Тыл-фронт
Шрифт:
— Напряженность обстановки… С транспортом тоже… Горючего не хватает…
— Почему в частях много больных? — снова спросил секретарь крайкома.
— Питание недостаточное… Холода… Авитаминозность и непривычка…
— Так почему же кормите бойцов сухарями? Под Москвой и то едят хлеб, — возмутился командующий.
Горяев не ответил. Наступило тягостное молчание.
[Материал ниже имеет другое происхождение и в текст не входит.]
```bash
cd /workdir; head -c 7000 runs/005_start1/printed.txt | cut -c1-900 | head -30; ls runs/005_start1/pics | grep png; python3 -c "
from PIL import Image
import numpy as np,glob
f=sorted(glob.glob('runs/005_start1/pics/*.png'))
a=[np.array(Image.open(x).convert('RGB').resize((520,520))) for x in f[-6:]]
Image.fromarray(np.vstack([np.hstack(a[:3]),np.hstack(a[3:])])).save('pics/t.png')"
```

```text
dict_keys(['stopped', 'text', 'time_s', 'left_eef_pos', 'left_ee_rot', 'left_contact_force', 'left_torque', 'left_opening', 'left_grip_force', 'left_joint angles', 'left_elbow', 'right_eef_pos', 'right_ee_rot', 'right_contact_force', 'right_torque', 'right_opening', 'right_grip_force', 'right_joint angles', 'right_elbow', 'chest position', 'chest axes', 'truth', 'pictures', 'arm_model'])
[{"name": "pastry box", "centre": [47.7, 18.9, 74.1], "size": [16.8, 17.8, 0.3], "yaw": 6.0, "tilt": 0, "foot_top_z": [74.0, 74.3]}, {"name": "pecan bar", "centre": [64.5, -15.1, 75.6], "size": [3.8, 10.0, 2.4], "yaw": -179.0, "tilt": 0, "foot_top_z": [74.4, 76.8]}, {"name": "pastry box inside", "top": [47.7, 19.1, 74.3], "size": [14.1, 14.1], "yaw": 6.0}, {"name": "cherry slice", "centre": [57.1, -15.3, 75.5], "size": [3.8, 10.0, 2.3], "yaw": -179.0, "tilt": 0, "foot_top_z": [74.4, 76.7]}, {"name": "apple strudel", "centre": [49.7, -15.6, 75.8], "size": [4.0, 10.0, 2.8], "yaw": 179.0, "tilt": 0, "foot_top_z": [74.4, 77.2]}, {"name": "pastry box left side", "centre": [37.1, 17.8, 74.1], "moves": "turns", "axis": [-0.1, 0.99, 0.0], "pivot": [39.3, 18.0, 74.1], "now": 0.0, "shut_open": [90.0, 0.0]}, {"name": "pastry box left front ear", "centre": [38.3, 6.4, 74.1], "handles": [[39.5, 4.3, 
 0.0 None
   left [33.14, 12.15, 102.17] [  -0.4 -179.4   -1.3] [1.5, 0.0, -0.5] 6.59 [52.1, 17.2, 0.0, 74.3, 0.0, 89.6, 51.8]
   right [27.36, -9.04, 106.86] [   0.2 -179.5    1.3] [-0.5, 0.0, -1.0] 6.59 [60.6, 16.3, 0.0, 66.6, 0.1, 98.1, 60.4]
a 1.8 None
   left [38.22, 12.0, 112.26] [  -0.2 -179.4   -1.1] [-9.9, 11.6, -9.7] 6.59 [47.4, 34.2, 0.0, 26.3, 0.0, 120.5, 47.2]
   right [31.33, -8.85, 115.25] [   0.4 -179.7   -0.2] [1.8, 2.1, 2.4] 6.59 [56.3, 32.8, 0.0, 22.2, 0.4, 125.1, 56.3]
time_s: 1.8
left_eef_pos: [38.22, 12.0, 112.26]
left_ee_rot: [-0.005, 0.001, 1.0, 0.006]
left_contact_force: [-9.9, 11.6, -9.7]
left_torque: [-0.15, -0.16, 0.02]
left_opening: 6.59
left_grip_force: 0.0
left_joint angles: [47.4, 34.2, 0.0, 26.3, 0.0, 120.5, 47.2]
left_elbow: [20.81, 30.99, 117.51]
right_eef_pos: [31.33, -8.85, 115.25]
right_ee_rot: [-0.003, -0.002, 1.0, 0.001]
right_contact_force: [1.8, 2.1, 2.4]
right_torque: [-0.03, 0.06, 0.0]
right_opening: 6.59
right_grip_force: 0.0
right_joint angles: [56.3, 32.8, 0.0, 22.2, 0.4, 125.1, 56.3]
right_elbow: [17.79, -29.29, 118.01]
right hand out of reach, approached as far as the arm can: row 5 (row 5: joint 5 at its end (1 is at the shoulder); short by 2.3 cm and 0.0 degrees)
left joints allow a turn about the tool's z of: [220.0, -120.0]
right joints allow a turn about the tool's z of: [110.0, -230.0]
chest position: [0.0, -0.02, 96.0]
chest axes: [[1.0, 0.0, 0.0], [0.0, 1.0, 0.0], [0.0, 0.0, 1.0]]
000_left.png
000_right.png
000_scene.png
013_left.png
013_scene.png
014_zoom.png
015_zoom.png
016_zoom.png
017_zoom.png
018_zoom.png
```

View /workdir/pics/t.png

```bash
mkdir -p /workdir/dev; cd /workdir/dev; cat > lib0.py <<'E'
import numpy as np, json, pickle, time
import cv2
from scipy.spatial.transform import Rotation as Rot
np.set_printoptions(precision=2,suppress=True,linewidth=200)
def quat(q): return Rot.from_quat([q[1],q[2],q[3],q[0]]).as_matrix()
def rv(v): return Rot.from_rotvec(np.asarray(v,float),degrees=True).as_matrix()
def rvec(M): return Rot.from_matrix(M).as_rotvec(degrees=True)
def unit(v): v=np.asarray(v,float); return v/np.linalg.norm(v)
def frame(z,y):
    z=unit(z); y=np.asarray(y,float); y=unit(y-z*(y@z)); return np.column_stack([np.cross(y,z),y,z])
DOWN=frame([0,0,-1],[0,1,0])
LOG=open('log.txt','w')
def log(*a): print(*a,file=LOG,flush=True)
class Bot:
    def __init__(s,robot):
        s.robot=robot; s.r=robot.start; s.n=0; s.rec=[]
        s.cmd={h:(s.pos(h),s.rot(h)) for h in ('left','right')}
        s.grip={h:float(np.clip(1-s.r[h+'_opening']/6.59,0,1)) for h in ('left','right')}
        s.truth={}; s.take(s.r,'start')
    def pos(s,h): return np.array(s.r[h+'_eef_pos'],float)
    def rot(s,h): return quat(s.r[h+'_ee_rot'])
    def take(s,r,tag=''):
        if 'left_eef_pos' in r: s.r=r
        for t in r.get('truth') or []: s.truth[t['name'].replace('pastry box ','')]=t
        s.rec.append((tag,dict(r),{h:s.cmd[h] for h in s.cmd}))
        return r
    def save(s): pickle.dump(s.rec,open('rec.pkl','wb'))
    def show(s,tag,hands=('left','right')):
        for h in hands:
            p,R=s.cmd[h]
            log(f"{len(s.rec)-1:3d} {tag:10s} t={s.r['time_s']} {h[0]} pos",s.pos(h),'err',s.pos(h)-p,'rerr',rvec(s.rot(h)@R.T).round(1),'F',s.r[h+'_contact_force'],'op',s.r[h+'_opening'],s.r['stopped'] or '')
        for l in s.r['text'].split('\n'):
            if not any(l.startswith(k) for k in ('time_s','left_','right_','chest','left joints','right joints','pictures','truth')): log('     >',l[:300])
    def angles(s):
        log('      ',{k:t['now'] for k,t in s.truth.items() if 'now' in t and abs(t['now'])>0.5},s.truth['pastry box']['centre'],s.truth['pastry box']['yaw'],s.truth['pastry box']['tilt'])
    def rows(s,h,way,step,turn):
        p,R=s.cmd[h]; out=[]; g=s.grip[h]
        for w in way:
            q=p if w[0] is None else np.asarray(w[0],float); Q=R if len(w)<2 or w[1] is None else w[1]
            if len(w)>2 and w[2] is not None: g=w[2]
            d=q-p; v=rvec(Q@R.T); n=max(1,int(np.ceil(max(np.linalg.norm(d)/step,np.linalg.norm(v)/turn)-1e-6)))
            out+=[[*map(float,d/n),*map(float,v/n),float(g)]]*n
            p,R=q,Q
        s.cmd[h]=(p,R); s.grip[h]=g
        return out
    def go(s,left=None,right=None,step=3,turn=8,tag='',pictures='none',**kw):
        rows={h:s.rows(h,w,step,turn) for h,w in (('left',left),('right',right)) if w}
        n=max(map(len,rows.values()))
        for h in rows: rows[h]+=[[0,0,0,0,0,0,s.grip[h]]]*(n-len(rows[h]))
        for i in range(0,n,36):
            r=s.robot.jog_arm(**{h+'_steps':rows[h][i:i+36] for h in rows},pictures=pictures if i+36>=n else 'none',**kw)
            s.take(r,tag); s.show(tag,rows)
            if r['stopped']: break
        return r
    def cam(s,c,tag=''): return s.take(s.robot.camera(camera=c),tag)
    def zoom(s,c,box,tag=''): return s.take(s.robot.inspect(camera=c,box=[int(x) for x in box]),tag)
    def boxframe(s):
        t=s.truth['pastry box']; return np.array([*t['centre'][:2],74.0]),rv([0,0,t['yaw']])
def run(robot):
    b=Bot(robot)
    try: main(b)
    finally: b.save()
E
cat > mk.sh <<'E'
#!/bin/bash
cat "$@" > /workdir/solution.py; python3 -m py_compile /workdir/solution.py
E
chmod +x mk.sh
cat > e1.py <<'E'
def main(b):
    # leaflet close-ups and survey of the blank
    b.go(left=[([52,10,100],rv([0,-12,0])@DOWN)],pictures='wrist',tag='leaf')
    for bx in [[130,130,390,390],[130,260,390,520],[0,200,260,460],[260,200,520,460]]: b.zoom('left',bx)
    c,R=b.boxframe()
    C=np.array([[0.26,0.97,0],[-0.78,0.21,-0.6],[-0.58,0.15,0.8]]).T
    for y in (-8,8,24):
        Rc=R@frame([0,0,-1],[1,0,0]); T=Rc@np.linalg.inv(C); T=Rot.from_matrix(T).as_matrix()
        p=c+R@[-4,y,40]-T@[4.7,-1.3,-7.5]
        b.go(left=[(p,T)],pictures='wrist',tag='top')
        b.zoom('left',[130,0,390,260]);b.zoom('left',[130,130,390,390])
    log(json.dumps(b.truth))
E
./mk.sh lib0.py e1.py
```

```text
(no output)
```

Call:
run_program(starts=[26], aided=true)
Секретарь крайкома наклонился к командующему фронтом и что-то тихо сказал. Тот перебросился парой слов с соседом справа и встал.
— Решением Военного Совета вы отстраняетесь от должности. За назначением явитесь завтра в отдел кадров. Идите! — приглушая сильный голос, проговорил командующий.
Горяев, сгорбившись, быстро вышел из зала.
Смолянинову
— Ваш приказ два нуля триста шесть выполнен, — не спеша, заговорил он. — Последний эшелон дивизии убыл в 1.20 сегодня.
Смолянинов хотел сообщить об оголенном участке обороны, об отсутствии резервов, но промолчал, понимая, что командующий и члены Военного Совета знали об этом не хуже его. Главное же заключалось в том, что люди изменились, изменилась система обороны, иной стала выучка. За эти трудные месяцы войска, казалось, вросли в рубежи обороны, и никакая сила не в состоянии была их оттуда выбить.
И Смолянинов уверенно закончил:
— Хотя на фронт отправлены лучшие части, боевая способность армии не снизилась, а значительно выросла. Это подтверждается, я бы сказал, довольно пристрастными проверками в частых инцидентах на границе.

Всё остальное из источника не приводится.